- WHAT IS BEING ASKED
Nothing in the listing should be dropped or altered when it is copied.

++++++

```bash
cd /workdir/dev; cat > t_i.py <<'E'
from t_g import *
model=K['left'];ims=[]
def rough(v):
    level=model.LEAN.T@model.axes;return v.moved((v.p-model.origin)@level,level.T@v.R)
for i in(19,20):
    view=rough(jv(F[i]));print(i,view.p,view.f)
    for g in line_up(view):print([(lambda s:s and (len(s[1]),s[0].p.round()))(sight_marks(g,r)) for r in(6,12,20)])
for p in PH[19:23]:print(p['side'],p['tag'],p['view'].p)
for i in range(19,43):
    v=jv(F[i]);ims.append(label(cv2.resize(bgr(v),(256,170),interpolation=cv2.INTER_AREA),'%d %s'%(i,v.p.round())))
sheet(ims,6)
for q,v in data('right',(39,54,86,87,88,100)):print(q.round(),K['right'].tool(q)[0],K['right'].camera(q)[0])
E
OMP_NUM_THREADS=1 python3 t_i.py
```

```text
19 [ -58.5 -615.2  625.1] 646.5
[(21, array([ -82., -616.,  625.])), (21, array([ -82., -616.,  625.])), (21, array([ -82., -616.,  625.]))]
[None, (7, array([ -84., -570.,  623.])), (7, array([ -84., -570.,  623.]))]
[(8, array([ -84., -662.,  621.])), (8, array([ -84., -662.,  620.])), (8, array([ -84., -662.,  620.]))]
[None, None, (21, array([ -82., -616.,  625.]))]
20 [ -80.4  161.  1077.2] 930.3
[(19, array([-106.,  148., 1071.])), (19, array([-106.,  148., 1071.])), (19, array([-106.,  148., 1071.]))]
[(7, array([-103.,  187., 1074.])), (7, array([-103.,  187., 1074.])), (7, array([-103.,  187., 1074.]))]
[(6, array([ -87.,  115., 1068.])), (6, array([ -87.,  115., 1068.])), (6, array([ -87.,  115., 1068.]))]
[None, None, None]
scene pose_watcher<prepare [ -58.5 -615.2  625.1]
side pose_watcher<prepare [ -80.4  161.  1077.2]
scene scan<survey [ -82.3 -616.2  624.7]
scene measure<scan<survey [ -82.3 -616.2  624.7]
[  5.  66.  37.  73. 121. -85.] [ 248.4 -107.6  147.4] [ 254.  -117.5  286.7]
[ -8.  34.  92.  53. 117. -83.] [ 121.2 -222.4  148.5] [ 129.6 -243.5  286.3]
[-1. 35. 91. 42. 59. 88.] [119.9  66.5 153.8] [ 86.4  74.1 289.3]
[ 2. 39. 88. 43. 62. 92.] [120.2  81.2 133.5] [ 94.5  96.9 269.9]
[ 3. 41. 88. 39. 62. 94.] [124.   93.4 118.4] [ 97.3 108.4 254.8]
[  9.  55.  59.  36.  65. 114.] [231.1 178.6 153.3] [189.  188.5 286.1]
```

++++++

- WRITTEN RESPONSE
```bash
cd /workdir/dev; cat > t_i.py <<'E'
from t_g import *
model=K['left'];ims=[]
def rough(v):
    level=model.LEAN.T@model.axes;return v.moved((v.p-model.origin)@level,level.T@v.R)
for i in(19,20):
    view=rough(jv(F[i]));print(i,view.p,view.f)
    for g in line_up(view):print([(lambda s:s and (len(s[1]),s[0].p.round()))(sight_marks(g,r)) for r in(6,12,20)])
for p in PH[19:23]:print(p['side'],p['tag'],p['view'].p)
for i in range(19,43):
    v=jv(F[i]);ims.append(label(cv2.resize(bgr(v),(256,170),interpolation=cv2.INTER_AREA),'%d %s'%(i,v.p.round())))
sheet(ims,6)
for q,v in data('right',(39,54,86,87,88,100)):print(q.round(),K['right'].tool(q)[0],K['right'].camera(q)[0])
E
OMP_NUM_THREADS=1 python3 t_i.py
```

```text
19 [ -58.5 -615.2  625.1] 646.5
[(21, array([ -82., -616.,  625.])), (21, array([ -82., -616.,  625.])), (21, array([ -82., -616.,  625.]))]
[None, (7, array([ -84., -570.,  623.])), (7, array([ -84., -570.,  623.]))]
[(8, array([ -84., -662.,  621.])), (8, array([ -84., -662.,  620.])), (8, array([ -84., -662.,  620.]))]
[None, None, (21, array([ -82., -616.,  625.]))]
20 [ -80.4  161.  1077.2] 930.3
[(19, array([-106.,  148., 1071.])), (19, array([-106.,  148., 1071.])), (19, array([-106.,  148., 1071.]))]
[(7, array([-103.,  187., 1074.])), (7, array([-103.,  187., 1074.])), (7, array([-103.,  187., 1074.]))]
[(6, array([ -87.,  115., 1068.])), (6, array([ -87.,  115., 1068.])), (6, array([ -87.,  115., 1068.]))]
[None, None, None]
scene pose_watcher<prepare [ -58.5 -615.2  625.1]
side pose_watcher<prepare [ -80.4  161.  1077.2]
scene scan<survey [ -82.3 -616.2  624.7]
scene measure<scan<survey [ -82.3 -616.2  624.7]
[  5.  66.  37.  73. 121. -85.] [ 248.4 -107.6  147.4] [ 254.  -117.5  286.7]
[ -8.  34.  92.  53. 117. -83.] [ 121.2 -222.4  148.5] [ 129.6 -243.5  286.3]
[-1. 35. 91. 42. 59. 88.] [119.9  66.5 153.8] [ 86.4  74.1 289.3]
[ 2. 39. 88. 43. 62. 92.] [120.2  81.2 133.5] [ 94.5  96.9 269.9]
[ 3. 41. 88. 39. 62. 94.] [124.   93.4 118.4] [ 97.3 108.4 254.8]
[  9.  55.  59.  36.  65. 114.] [231.1 178.6 153.3] [189.  188.5 286.1]
```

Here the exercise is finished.